On the note of RTHDRIBL, maybe read Masaki Kawase's papers if you haven't already, AFAIK he's the father of this technique and has plenty of awesome reading material (some of them are in English, others only in Japanese, but you can just translate or look at the pictures to get an idea. :D) that may help to improve your results. IMO his demo is still the most impressive demo I've seen using this technique.

Of course none of this really solves the lens aperture issue but it'll still help make it look better. happy.png

PS: If you can't view the links, pop them into Google translate and set source language to Japanese and target to English. Should work. smile.png
thanks for sharing your technique - will give it a try in the near future :)
@Styves
Kawase's results are really amazing, thanks for pointing me there. I'm thinking I should make friends with someone who can read Japanese, though smile.png.

@MJP
I've seen some very cool-looking post processing in the frequency domain in 3DMark11 - Fourier transforms frighten me, though tongue.png. I suppose we're in the age of the compute shader, now, so I should buck my ideas up! Also, thanks for your blog; very interesting and informative smile.png.

@MJP
I've seen some very cool-looking post processing in the frequency domain in 3DMark11 - Fourier transforms frighten me, though tongue.png. I suppose we're in the age of the compute shader, now, so I should buck my ideas up! Also, thanks for your blog; very interesting and informative smile.png.

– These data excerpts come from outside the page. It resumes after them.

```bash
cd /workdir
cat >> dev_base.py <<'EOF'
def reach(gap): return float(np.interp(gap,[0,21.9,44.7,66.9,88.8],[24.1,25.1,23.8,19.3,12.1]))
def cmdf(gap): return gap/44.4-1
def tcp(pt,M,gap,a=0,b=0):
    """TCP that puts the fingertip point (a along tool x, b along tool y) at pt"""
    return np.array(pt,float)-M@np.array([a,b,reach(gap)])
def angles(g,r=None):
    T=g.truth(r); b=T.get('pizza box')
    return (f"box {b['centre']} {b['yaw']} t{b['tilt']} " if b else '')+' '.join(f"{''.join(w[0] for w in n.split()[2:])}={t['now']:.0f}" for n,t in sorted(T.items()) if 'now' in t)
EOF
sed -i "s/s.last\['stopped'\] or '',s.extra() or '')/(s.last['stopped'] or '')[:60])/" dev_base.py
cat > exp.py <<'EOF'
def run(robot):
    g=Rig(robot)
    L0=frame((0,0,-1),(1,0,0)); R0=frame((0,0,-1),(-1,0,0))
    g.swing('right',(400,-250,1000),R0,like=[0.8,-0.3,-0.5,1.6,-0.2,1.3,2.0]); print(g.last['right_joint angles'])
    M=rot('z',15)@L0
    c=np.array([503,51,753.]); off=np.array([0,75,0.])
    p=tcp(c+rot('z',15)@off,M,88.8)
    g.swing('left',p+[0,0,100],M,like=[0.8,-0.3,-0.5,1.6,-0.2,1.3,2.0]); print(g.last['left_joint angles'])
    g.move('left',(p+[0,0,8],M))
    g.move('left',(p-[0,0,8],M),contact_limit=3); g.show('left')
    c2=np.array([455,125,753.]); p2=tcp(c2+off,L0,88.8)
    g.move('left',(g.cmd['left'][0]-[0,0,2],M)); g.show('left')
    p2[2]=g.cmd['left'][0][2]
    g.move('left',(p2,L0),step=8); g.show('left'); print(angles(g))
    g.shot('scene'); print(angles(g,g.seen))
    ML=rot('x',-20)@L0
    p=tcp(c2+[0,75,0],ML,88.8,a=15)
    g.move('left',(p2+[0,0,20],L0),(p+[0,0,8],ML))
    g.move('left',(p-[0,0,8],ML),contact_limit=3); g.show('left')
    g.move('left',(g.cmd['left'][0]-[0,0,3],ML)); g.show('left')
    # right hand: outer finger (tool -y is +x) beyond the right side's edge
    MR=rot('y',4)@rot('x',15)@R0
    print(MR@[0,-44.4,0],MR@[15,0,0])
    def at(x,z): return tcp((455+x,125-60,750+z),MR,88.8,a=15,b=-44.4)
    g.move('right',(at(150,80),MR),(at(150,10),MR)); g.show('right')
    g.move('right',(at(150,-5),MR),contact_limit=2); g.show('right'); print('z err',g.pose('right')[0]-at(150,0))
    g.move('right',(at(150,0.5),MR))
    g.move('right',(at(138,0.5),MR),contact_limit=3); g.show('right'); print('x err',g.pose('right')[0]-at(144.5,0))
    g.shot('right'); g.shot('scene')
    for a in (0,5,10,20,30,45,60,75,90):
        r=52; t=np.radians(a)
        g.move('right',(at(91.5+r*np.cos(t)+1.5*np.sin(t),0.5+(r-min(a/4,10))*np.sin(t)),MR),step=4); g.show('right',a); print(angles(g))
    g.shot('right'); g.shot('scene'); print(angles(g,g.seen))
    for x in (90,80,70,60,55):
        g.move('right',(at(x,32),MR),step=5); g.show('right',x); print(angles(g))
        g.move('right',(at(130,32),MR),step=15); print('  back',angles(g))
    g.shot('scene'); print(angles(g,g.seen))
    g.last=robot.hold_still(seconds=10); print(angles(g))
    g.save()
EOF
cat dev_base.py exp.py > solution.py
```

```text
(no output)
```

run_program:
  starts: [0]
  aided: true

Yeah the Futuremark stuff is a good starting point, and if you do it right you can get some really cool results. If you're using DX11 there's actually a FFT helper class in D3DX that you can use, which will save you from having to implement the FFT compute shader yourself. Otherwise there are some Nvidia samples you can look at both for D3D and for Cuda. Either way you'll probably want to do some background reading on image processing in frequency space, which is actually a very common technique outside of real-time graphics.